Lloyd Barbee filed a federal lawsuit suit to desegregate the Milwaukee Public Schools.
July - Father Groppi became the NAACP Youth Council advisor.
November 23 - Dr. Martin Luther King, Jr. addressed over 1,000 University of Wisconsin-Milwaukee faculty, staff, and students in the Union Ballroom.
March 7 - "Bloody Sunday" in Selma, Alabama, as civil rights marchers were brutally beaten by Alabama State Troopers. The march was broadcast nationally as America watched. Many were horrified by the treatment of the marchers. Later in the month the Selma-Montgomery march was successfully completed.
August 6 - President Johnson signed the Voting Rights Act of 1965.
Milwaukee began the Kilbourntown 3 redevelopment project, tearing down properties on the near north side, increasing the housing crunch for African American families.
February/March - Milwaukee NAACP Youth Council picketed the Eagles Club on Wisconsin Avenue to protest the club's "whites only" membership policy.
August 9 - Milwaukee office of the NAACP is bombed.
October - The NAACP Youth Council Commando unit is formed to provide security for marchers and their leader, Father Groppi.
Fall - St. Boniface elementary school students attended the trial of Milwaukee property owner Joseph Brown for building code violations on his inner-city properties.
November - Ronald Britton, a Vietnam veteran, his wife, and infant daughter tried to rent a flat near 29th and Burleigh. The owner refused to rent to them. When they asked her if it was because they were African American, she said, "I can't rent to you. What would my neighbors think?" The Britton's brought their complaint to Father Groppi and the NAACP Youth Council. After trying unsuccessfully to negotiate with the owner, the Youth Council members went to the house and sang Christmas carols to her.
Spring - The Youth Council picketed at the homes of aldermen with African American constituencies but who were voting against the fair housing bill. These aldermen included Martin Schreiber, Sr., president of the Common Council, and Eugene Woehrer. The Youth Council also picketed at the law office of Alderman James Maslowski.
June 14 - Milwaukee aldermen once again voted against Phillips' fair housing ordinance.
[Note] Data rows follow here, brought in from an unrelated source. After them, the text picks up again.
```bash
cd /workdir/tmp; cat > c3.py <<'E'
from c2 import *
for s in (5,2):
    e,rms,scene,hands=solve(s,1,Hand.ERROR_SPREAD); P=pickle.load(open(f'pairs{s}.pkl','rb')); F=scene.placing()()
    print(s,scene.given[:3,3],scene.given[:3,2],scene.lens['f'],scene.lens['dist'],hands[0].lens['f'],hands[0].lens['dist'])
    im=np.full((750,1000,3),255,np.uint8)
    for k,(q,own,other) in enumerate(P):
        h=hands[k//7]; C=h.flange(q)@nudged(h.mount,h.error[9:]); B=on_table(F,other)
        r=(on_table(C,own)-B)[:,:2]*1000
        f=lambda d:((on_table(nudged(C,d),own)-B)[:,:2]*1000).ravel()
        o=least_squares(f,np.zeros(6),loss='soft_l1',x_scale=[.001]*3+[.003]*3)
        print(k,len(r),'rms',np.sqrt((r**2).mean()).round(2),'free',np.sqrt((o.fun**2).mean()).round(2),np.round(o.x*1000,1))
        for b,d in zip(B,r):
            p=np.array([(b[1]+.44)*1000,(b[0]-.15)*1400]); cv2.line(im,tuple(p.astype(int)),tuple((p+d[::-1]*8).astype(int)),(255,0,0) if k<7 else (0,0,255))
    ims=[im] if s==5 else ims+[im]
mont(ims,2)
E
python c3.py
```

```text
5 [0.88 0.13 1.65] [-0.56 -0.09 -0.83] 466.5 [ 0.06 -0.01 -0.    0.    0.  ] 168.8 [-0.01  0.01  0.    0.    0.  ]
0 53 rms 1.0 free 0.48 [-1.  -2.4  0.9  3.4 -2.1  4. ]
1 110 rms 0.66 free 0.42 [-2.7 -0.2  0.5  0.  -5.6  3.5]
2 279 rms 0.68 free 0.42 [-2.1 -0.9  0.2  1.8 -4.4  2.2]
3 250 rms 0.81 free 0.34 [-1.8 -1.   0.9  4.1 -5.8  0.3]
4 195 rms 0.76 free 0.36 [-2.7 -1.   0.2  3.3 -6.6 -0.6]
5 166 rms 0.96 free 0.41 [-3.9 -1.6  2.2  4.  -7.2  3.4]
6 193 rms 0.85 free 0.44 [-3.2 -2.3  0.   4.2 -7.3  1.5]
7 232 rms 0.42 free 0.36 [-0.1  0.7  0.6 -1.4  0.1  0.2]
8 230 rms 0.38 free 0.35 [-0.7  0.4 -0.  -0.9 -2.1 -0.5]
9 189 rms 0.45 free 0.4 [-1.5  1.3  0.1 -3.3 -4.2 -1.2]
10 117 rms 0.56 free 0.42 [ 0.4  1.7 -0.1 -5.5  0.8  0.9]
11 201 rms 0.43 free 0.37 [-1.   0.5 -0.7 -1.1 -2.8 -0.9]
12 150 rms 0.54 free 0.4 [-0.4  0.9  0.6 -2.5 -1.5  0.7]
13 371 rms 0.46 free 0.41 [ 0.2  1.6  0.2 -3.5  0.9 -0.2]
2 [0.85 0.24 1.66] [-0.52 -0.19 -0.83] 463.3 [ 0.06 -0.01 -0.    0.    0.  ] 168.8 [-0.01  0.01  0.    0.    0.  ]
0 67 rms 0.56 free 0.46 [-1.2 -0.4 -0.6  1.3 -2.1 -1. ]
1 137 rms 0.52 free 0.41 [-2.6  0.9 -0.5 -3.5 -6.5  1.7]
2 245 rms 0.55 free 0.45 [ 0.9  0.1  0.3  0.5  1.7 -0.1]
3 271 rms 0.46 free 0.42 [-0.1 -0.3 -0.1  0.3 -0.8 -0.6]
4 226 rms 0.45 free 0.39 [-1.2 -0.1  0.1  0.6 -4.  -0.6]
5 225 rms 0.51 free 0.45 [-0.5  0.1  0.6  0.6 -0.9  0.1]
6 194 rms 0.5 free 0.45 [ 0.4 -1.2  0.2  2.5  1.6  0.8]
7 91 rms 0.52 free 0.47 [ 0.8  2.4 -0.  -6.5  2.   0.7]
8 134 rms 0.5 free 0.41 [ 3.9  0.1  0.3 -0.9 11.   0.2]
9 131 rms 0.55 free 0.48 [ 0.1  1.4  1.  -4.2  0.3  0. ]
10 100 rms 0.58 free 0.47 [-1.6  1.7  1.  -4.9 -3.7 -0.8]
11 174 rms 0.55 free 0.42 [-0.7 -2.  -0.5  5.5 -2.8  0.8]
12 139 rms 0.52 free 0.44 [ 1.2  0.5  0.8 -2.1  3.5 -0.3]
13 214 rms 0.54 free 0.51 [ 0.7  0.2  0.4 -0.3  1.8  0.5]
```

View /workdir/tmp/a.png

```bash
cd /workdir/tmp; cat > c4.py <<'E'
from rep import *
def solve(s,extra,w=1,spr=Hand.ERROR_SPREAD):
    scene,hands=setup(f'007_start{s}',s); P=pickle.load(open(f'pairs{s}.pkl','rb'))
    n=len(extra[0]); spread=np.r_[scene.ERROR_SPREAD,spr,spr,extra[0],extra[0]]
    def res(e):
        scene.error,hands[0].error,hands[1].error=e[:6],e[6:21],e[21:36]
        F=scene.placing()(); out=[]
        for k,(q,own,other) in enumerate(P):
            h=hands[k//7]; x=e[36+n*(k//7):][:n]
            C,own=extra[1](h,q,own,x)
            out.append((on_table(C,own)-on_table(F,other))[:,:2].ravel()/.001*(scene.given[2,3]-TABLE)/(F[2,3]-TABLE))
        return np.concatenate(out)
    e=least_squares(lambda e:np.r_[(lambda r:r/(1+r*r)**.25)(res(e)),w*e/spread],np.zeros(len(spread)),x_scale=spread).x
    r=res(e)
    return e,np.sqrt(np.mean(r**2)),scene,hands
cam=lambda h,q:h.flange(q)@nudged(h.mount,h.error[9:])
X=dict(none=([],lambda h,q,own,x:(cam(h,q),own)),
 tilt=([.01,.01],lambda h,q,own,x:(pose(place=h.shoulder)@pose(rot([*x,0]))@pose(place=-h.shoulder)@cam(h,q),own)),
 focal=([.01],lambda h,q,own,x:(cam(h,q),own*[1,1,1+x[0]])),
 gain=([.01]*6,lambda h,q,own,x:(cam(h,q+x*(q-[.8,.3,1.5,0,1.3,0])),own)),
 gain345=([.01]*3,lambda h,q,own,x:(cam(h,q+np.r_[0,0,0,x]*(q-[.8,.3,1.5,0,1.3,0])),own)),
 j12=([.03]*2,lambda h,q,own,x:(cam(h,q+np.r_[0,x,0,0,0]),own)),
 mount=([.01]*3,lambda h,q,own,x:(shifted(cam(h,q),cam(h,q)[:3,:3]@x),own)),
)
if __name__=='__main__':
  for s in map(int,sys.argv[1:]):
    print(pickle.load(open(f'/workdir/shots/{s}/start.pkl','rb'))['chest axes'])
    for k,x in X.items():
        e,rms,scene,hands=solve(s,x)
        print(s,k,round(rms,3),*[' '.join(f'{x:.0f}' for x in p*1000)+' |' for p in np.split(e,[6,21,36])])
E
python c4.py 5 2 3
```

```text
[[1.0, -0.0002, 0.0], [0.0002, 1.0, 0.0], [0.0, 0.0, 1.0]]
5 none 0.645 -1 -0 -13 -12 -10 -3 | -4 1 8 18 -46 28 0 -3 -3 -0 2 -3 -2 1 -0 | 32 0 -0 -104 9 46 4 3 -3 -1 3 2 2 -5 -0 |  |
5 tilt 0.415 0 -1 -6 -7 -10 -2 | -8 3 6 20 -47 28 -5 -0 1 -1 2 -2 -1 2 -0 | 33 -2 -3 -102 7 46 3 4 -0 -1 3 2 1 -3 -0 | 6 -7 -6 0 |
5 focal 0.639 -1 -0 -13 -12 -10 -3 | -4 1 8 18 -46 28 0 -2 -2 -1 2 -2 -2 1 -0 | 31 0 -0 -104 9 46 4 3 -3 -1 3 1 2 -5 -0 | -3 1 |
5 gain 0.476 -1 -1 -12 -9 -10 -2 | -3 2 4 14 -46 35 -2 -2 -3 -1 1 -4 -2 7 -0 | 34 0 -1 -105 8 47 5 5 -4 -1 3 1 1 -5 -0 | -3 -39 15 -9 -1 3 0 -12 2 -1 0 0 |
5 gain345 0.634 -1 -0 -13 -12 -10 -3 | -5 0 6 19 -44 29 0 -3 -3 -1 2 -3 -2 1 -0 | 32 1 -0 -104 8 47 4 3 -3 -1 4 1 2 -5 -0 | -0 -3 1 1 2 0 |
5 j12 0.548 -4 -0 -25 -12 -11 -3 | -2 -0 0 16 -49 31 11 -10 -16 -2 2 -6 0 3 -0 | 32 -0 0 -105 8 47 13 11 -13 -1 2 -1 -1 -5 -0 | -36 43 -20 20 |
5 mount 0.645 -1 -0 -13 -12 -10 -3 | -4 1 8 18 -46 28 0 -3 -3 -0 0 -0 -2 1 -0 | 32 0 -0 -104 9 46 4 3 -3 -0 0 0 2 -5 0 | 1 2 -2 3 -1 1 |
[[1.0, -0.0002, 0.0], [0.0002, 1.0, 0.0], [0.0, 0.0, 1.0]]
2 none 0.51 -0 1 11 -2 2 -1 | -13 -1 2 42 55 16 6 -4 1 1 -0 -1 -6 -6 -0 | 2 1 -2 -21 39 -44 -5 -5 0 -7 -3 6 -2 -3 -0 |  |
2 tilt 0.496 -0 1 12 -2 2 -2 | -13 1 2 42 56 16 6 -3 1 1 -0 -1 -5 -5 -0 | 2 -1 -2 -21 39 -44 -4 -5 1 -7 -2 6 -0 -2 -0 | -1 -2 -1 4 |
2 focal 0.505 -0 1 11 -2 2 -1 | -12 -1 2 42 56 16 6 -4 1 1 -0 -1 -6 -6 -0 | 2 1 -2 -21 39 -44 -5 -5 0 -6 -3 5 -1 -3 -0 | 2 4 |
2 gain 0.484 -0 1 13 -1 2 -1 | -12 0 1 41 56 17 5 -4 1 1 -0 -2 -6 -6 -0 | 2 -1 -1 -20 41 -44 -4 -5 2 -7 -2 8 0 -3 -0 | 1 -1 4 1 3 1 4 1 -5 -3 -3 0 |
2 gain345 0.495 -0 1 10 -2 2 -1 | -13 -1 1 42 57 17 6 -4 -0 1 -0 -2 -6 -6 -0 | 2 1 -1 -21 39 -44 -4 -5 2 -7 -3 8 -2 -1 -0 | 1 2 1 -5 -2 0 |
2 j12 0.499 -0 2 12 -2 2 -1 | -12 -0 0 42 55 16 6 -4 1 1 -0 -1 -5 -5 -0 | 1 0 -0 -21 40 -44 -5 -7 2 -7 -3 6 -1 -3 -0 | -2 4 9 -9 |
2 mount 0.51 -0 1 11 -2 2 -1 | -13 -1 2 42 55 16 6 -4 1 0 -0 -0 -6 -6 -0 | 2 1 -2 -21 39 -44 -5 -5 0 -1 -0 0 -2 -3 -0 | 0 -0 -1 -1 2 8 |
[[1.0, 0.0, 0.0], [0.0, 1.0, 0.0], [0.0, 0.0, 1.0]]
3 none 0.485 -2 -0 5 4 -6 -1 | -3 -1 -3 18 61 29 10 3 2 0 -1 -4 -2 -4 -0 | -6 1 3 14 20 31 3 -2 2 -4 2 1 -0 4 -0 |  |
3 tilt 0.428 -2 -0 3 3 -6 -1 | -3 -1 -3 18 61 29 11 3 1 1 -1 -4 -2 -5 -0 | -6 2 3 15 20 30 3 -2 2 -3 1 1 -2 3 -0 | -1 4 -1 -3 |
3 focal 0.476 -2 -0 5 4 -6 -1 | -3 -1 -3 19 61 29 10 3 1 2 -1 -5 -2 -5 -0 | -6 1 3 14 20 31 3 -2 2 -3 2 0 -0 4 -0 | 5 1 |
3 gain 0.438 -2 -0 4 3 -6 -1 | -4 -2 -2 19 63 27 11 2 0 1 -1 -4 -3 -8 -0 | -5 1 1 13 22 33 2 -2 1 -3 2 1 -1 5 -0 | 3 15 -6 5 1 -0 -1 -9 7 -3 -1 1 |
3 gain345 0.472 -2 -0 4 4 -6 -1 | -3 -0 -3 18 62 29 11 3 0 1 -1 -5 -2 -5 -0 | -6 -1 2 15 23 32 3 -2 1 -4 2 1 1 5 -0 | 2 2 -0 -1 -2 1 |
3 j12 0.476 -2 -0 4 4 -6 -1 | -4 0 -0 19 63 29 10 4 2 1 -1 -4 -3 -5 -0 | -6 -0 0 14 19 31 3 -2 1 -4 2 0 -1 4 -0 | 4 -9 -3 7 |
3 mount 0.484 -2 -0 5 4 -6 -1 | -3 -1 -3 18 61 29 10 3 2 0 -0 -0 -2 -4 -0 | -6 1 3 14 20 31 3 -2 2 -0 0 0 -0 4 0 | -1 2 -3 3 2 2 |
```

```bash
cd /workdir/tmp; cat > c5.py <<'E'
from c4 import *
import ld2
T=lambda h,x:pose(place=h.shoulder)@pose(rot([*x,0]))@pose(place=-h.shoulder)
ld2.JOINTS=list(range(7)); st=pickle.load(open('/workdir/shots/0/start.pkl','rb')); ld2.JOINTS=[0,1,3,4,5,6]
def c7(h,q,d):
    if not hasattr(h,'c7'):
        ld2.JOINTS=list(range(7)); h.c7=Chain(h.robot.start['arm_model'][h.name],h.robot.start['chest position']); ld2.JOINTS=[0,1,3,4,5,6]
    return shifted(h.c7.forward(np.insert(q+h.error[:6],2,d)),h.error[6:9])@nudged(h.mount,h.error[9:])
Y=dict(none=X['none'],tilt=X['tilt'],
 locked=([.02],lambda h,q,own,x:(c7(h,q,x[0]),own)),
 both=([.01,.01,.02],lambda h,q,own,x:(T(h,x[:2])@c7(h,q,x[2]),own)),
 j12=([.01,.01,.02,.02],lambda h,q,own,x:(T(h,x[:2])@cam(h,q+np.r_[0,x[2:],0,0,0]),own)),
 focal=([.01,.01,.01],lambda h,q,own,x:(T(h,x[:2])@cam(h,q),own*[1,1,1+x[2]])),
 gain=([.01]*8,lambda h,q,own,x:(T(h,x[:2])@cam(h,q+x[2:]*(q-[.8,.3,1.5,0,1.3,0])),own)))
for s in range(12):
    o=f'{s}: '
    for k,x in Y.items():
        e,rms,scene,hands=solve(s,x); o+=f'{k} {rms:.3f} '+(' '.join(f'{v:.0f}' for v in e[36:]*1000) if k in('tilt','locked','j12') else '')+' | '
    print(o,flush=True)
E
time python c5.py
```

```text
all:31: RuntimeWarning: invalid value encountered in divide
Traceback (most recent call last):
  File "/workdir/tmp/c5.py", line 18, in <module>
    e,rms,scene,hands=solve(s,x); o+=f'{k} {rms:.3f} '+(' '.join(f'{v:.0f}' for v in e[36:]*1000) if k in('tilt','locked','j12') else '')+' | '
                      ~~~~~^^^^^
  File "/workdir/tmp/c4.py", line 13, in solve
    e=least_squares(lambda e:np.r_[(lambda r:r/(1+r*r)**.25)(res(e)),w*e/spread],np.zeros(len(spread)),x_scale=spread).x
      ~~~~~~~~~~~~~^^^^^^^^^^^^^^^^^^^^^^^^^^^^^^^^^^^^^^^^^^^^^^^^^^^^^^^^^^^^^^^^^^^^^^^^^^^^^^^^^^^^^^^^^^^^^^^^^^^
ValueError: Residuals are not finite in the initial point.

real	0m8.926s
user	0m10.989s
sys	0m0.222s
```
July 30 - A civil disturbance began in Milwaukee. One policeman and three civilians were killed. Mayor Maier declared a state of emergency, announcing a 24-hour curfew and requesting mobilization of the National Guard.
July 31 - Father Groppi and seven members of the Youth Council were arrested for refusing police orders to get off the streets.
August 1 - "Common View" released a statement criticizing city administration and outlining problems in education, housing, employment, and police relations.
August 2 - Clifford McKissick, an 18-year-old black youth, was killed by police. Father Groppi declared McKissick's death a murder.
August 5 - Mayor Maier announced his "39 Point Program," also known as Model Cities, to combat the city's racial problems.
August 24 - Youth Council members Prentice McKinney and Dwight Benning announced that the Youth Council will march across the 16th Street Viaduct from Milwaukee's north side to Kosciuszko Park on the south side.
August 28 - First open housing march in Milwaukee was conducted. About 200 Youth Council members and supporters marched to Kosciuszko Park through hostile crowds of 8,000 people, per police estimates.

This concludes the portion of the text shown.